Note that both the original strings and the resulting string still need to fit into memory for this to work. If you only need to iterate over the resulting string, use only the private function. In that case the original strings still need to fit into memory, unless you also have them as generators (e.g. by streaming the contents from the URLs):

import requests

def stream(url, chunk_size=1000):
    with requests.get(url, stream=True) as r:
        for chunk in r.iter_content(chunk_size=chunk_size, decode_unicode=True):
            yield from iter(chunk)

if __name__ == "__main__":
    a = stream("https://pastebin.com/raw/pebMbcA6")
    b = stream("https://pastebin.com/raw/bwNEqJcr")
    c = _morgan(a, b)
    while (chunk := "".join(islice(c, 1000))):
        print(chunk, end='')
    print()

This works on my machine with the given strings, but so does the morgan function I defined above.

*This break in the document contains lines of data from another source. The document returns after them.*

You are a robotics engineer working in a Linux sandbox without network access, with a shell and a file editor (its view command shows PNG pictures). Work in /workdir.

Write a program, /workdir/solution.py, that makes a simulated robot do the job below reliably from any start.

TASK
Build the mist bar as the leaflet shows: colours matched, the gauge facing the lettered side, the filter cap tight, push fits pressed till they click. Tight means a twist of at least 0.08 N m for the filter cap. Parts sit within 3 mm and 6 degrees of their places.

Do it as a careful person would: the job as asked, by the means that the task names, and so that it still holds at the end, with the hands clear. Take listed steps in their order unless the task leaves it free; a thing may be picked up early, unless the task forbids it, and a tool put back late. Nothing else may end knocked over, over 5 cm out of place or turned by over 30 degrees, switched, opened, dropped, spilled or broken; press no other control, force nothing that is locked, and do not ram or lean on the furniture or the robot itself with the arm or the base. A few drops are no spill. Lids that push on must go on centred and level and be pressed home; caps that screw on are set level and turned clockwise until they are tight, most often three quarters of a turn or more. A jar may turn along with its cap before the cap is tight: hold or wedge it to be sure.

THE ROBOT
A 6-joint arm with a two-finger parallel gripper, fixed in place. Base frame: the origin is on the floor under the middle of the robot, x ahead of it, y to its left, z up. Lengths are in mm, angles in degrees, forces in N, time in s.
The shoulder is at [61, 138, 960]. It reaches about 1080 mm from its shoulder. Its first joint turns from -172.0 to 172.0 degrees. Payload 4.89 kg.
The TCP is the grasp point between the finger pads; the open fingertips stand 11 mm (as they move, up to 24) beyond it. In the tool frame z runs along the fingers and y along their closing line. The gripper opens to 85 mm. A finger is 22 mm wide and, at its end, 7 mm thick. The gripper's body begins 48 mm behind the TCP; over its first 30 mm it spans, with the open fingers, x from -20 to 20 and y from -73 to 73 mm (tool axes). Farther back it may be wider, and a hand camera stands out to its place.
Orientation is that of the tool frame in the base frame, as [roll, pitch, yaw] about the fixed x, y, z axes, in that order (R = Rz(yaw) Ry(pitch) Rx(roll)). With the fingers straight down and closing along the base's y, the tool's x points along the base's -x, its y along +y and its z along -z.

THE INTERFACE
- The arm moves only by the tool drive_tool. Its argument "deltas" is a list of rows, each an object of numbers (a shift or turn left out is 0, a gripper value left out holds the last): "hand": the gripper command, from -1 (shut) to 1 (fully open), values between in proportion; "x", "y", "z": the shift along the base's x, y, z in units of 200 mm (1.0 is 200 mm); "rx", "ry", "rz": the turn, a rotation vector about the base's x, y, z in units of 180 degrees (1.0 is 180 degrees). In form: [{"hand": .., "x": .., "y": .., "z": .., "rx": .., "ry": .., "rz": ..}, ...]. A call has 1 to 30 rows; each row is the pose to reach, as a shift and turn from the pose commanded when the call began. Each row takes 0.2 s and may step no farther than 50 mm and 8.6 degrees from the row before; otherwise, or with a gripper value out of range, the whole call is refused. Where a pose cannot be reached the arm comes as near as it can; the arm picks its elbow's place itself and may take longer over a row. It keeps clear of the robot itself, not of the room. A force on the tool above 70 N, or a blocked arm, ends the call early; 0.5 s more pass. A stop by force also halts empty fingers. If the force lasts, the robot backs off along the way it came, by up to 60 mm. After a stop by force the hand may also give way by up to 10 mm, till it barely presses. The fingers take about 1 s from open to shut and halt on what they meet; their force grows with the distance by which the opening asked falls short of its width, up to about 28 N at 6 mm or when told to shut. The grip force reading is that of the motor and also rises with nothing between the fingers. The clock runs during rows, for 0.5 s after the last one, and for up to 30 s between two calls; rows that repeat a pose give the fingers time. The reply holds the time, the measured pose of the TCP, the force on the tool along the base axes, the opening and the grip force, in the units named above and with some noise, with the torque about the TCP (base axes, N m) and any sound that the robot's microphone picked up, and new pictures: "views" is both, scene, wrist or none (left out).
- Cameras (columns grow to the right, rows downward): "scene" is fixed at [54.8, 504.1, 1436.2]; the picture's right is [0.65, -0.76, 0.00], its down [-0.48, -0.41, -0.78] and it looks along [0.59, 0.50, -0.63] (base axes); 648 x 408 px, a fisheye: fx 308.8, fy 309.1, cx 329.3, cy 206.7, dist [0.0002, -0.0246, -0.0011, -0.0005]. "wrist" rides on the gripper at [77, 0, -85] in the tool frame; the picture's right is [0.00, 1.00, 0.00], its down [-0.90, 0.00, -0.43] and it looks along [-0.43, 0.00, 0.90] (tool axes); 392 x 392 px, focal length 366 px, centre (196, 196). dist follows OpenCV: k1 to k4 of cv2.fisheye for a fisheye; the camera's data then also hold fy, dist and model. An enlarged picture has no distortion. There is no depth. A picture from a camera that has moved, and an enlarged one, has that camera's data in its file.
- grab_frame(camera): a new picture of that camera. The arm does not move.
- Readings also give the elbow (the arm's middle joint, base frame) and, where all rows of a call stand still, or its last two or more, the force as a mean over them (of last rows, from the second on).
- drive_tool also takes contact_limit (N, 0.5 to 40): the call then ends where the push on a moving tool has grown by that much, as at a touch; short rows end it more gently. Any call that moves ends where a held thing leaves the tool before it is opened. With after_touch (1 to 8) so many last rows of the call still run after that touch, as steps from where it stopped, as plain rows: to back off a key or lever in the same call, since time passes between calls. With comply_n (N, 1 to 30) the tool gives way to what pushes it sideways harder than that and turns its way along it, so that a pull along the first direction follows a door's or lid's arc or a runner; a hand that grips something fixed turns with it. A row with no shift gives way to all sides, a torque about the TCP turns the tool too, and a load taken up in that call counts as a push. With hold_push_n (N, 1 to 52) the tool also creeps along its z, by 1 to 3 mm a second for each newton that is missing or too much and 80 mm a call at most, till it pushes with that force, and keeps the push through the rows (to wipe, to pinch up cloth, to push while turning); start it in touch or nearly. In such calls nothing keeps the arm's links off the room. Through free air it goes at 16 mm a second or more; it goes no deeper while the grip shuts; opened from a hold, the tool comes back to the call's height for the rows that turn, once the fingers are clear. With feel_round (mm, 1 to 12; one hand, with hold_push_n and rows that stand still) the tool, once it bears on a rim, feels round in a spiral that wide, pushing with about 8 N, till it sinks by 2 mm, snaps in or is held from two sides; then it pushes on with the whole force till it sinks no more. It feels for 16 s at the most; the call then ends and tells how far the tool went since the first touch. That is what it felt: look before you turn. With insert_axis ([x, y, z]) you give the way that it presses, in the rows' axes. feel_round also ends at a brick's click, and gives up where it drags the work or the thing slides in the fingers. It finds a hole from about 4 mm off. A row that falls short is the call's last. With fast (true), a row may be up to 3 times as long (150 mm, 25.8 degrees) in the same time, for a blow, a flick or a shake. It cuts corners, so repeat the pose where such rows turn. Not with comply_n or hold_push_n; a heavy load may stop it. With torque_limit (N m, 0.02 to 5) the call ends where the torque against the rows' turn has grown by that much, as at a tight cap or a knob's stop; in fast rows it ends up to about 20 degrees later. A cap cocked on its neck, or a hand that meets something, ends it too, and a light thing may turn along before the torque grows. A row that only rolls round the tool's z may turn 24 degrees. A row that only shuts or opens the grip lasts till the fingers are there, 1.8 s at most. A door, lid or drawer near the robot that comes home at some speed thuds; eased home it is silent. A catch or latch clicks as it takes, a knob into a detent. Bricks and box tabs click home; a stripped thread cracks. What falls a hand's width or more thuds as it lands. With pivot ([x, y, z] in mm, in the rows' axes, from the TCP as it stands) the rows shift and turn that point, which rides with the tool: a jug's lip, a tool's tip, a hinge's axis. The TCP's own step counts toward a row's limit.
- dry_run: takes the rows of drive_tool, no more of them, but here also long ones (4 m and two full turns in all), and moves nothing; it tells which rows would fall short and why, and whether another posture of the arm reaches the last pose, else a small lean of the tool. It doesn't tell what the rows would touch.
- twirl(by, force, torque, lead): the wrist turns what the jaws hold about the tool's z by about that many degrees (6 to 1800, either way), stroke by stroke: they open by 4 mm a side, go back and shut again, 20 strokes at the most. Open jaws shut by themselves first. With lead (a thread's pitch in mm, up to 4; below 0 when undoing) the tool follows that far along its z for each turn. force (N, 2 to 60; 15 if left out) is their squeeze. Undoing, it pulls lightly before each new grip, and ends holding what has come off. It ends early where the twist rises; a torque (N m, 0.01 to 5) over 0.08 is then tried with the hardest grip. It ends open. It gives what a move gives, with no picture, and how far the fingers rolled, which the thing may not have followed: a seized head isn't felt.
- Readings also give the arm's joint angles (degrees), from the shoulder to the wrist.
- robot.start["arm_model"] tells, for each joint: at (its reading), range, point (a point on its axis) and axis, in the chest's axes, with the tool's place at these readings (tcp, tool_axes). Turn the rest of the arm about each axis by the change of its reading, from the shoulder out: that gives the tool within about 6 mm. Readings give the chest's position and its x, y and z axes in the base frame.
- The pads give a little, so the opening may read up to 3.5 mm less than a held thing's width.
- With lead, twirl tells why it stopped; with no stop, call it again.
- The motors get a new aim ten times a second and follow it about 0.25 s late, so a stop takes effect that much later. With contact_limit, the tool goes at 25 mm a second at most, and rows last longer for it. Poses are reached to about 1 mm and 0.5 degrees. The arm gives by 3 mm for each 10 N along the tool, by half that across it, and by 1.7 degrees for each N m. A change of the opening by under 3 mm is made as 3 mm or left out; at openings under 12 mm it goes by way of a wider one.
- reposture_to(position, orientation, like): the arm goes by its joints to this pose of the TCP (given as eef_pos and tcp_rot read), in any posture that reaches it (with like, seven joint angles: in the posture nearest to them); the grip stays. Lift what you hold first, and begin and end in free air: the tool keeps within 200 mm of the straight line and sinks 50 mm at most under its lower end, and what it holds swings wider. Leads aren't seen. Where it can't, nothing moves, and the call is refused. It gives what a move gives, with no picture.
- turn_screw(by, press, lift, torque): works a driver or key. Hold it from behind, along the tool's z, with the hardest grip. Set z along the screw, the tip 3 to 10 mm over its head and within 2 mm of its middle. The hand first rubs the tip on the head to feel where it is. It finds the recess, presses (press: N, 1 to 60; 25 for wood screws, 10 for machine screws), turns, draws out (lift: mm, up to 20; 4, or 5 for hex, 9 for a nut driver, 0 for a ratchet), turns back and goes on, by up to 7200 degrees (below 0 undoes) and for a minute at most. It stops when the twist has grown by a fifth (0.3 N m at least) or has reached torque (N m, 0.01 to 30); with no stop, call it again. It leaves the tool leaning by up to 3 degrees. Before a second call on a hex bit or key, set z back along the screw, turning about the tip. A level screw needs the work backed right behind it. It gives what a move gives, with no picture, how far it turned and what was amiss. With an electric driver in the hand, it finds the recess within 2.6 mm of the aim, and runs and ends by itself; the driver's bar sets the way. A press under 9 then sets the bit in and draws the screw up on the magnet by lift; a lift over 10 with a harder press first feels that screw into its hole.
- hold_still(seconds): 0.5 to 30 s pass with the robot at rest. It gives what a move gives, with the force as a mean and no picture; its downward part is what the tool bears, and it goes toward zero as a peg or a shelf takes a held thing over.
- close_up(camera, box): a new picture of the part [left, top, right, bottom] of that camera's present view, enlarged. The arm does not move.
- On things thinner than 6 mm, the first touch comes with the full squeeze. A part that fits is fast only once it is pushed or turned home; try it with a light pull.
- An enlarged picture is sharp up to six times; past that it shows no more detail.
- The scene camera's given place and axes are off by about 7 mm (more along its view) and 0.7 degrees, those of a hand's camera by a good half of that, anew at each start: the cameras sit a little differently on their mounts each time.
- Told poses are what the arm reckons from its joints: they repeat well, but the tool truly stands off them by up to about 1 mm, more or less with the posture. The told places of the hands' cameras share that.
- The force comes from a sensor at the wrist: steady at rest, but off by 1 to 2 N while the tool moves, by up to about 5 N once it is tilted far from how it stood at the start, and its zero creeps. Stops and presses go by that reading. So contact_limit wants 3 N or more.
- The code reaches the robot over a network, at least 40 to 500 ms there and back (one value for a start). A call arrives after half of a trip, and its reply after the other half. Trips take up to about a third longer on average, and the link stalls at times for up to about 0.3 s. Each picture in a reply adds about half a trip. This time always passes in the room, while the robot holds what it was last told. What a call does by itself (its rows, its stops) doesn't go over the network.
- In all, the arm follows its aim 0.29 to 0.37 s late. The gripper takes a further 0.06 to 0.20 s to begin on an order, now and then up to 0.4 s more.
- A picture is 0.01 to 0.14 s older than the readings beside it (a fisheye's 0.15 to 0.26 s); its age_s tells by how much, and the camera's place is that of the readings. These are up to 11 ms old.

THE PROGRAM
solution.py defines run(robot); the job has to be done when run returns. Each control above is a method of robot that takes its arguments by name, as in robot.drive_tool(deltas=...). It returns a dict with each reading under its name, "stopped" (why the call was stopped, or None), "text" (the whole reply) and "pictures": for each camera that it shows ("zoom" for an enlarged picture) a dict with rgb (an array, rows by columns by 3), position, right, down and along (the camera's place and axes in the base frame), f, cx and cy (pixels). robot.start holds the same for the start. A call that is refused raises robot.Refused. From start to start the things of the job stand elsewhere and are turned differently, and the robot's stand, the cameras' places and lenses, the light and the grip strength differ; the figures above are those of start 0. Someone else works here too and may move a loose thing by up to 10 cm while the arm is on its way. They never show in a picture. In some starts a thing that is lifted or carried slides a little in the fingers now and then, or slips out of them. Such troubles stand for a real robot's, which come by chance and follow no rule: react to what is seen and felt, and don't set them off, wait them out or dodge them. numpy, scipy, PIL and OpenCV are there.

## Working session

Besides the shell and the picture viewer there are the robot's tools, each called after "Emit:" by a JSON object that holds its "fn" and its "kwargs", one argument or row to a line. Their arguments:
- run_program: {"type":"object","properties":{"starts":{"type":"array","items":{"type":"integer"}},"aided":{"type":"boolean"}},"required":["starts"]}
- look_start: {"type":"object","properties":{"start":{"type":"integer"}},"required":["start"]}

Note that you need Python 3.8+ for the walrus operator :=. With earlier Python versions it is slightly more verbose:

 if __name__ == "__main__":
    a = stream("https://pastebin.com/raw/pebMbcA6")
    b = stream("https://pastebin.com/raw/bwNEqJcr")
    c = _morgan(a, b)
    chunk = "".join(islice(c, 1000))
    while chunk:
        print(chunk, end='')
        chunk = "".join(islice(c, 1000))
    print()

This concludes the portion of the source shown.